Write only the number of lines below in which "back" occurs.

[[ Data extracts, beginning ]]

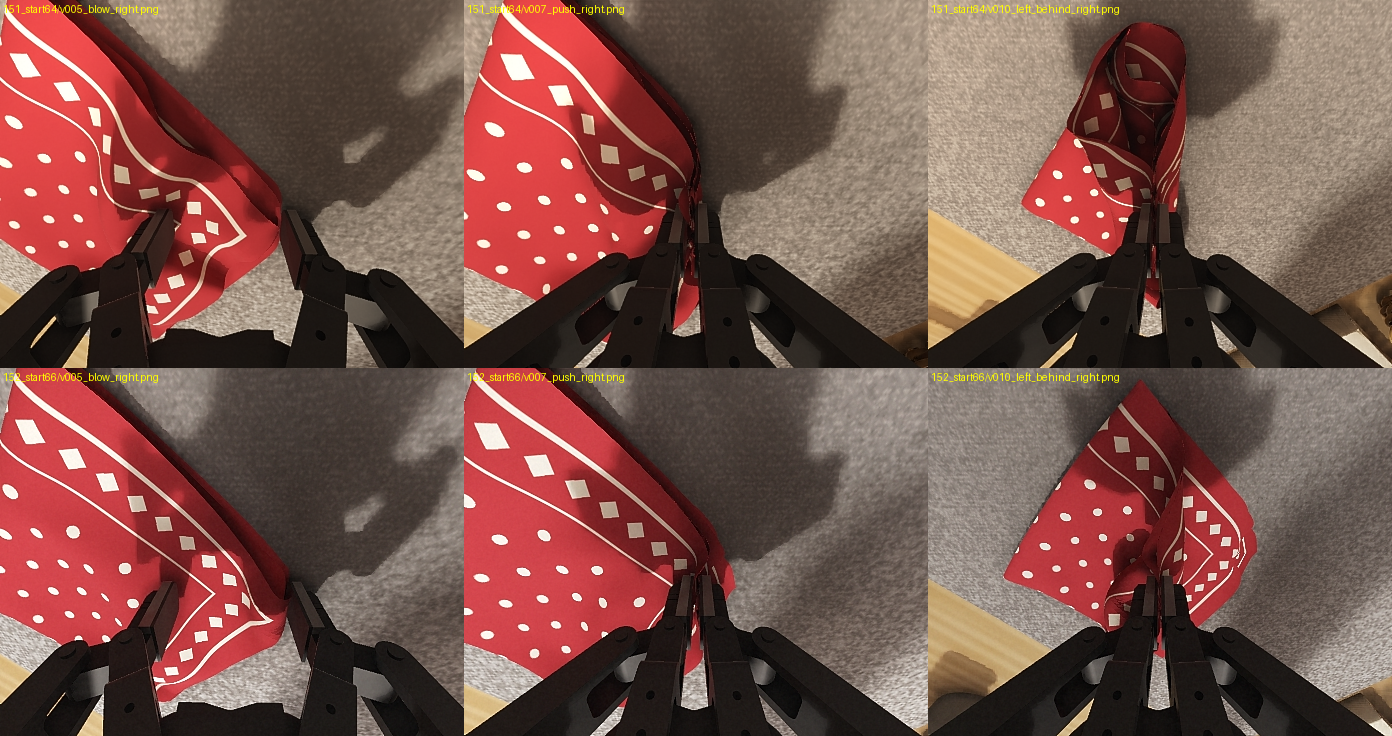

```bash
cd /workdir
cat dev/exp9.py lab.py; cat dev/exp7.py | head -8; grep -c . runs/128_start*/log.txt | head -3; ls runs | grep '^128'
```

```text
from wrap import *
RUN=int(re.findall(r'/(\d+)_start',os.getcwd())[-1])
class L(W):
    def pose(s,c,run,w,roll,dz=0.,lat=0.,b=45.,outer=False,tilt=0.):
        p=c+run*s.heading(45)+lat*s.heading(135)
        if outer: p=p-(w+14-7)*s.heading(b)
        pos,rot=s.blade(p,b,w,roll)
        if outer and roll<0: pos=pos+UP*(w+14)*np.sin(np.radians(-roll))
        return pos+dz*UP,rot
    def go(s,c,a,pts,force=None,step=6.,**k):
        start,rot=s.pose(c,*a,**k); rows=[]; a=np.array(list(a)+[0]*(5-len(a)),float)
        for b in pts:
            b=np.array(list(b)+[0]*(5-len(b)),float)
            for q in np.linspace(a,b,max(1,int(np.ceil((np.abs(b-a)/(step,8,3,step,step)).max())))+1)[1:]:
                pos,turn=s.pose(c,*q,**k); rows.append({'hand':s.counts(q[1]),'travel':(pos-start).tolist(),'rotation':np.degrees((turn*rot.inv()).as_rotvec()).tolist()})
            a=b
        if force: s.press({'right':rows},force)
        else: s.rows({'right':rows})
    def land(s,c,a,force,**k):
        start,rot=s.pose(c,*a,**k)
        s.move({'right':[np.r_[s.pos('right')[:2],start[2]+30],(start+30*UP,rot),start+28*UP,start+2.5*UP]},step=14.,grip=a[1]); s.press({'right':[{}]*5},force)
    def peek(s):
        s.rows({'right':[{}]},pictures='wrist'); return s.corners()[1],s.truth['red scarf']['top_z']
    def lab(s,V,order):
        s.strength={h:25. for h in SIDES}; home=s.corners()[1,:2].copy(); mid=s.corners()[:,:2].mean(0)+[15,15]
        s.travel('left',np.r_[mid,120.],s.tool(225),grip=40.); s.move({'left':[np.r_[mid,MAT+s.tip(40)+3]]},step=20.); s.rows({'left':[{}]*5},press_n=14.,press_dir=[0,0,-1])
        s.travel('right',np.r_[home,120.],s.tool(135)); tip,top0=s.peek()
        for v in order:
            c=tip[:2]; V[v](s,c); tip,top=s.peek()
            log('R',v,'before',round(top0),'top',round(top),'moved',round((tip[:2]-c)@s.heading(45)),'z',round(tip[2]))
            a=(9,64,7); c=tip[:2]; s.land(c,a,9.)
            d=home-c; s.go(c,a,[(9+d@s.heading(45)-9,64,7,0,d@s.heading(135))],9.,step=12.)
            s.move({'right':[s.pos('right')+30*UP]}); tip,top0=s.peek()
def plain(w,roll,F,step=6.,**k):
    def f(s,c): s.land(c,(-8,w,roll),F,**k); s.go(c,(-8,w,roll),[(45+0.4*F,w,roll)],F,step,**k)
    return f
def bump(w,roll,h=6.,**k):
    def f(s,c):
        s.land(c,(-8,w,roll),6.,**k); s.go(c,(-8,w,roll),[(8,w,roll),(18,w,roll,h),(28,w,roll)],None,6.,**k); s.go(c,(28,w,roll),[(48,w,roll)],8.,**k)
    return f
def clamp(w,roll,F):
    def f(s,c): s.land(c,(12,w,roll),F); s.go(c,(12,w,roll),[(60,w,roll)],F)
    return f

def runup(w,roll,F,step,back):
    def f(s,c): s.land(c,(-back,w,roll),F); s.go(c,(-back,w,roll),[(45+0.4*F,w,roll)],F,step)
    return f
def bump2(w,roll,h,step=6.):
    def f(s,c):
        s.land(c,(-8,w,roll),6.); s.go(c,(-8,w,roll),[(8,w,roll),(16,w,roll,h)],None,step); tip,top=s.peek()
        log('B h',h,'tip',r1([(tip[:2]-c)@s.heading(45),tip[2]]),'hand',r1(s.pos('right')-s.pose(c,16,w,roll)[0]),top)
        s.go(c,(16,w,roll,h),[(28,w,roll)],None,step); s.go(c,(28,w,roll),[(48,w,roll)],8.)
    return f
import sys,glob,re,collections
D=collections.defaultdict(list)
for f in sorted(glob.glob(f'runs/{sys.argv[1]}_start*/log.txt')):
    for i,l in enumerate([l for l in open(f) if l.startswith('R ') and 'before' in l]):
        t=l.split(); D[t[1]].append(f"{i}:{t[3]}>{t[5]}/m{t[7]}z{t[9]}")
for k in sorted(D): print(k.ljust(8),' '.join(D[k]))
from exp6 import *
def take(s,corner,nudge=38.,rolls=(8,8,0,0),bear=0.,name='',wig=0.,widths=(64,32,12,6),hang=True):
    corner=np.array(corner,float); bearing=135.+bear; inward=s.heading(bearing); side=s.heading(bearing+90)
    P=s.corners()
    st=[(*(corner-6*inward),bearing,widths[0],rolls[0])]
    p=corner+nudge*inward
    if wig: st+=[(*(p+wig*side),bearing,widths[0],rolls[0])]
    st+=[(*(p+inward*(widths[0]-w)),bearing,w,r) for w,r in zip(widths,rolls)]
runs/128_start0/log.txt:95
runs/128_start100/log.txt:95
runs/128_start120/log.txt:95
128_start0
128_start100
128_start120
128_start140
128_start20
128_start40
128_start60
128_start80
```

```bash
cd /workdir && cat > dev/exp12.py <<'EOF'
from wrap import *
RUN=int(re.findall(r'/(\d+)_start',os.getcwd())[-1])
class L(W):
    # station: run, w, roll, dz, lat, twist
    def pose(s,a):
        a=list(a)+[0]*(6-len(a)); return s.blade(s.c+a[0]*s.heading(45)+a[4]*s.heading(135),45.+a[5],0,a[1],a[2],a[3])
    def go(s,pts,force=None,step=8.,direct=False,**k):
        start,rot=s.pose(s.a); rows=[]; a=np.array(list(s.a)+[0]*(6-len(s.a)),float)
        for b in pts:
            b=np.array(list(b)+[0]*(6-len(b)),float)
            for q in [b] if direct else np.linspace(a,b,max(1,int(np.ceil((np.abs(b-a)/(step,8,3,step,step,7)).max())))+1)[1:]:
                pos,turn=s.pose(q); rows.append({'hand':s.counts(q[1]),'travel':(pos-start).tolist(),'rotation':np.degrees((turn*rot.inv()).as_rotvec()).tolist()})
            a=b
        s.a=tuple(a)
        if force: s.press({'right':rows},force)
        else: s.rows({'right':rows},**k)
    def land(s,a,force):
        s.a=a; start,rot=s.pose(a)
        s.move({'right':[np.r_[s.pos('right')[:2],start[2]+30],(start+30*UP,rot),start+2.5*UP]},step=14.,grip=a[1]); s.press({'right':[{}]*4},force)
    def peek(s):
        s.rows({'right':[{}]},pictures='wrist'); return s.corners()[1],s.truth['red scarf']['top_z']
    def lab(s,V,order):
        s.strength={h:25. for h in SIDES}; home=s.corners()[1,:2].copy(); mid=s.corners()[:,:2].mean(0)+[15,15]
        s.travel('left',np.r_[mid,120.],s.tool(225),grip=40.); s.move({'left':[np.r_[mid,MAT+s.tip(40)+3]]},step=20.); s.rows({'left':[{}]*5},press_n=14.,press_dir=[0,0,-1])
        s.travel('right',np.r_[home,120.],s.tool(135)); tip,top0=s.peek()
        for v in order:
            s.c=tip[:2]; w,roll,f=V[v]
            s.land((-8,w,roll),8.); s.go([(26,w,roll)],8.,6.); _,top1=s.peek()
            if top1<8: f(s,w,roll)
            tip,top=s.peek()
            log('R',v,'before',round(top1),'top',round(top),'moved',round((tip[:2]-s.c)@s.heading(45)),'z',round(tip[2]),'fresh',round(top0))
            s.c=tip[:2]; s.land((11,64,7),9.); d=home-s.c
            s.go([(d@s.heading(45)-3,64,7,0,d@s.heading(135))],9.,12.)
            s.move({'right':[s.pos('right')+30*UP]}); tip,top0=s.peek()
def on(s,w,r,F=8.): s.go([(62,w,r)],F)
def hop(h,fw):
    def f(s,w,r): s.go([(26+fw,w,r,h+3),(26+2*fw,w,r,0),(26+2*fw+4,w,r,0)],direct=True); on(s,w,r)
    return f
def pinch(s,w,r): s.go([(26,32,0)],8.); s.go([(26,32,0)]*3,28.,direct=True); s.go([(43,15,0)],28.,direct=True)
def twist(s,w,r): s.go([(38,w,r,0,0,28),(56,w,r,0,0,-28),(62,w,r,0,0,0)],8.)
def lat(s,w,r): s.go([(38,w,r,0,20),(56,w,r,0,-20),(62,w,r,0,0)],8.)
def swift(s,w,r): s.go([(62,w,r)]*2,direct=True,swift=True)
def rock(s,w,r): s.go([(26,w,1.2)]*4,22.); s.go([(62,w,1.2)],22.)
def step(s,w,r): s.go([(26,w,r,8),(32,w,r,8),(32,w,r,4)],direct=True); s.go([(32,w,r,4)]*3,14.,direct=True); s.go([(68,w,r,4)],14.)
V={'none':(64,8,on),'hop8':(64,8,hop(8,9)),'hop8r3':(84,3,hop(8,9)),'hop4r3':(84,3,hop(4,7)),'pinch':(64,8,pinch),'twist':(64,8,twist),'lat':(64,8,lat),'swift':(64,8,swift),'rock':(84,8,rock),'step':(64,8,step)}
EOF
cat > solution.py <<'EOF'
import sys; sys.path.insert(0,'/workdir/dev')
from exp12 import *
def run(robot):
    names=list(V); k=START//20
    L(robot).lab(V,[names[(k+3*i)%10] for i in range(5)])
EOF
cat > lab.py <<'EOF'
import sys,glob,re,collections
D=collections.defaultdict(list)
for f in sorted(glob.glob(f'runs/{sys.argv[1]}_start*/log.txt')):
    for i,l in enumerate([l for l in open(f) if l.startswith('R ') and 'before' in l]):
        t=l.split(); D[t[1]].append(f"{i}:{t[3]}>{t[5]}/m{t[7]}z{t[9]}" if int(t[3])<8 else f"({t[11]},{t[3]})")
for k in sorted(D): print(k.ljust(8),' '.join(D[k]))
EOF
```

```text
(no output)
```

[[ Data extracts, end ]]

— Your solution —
2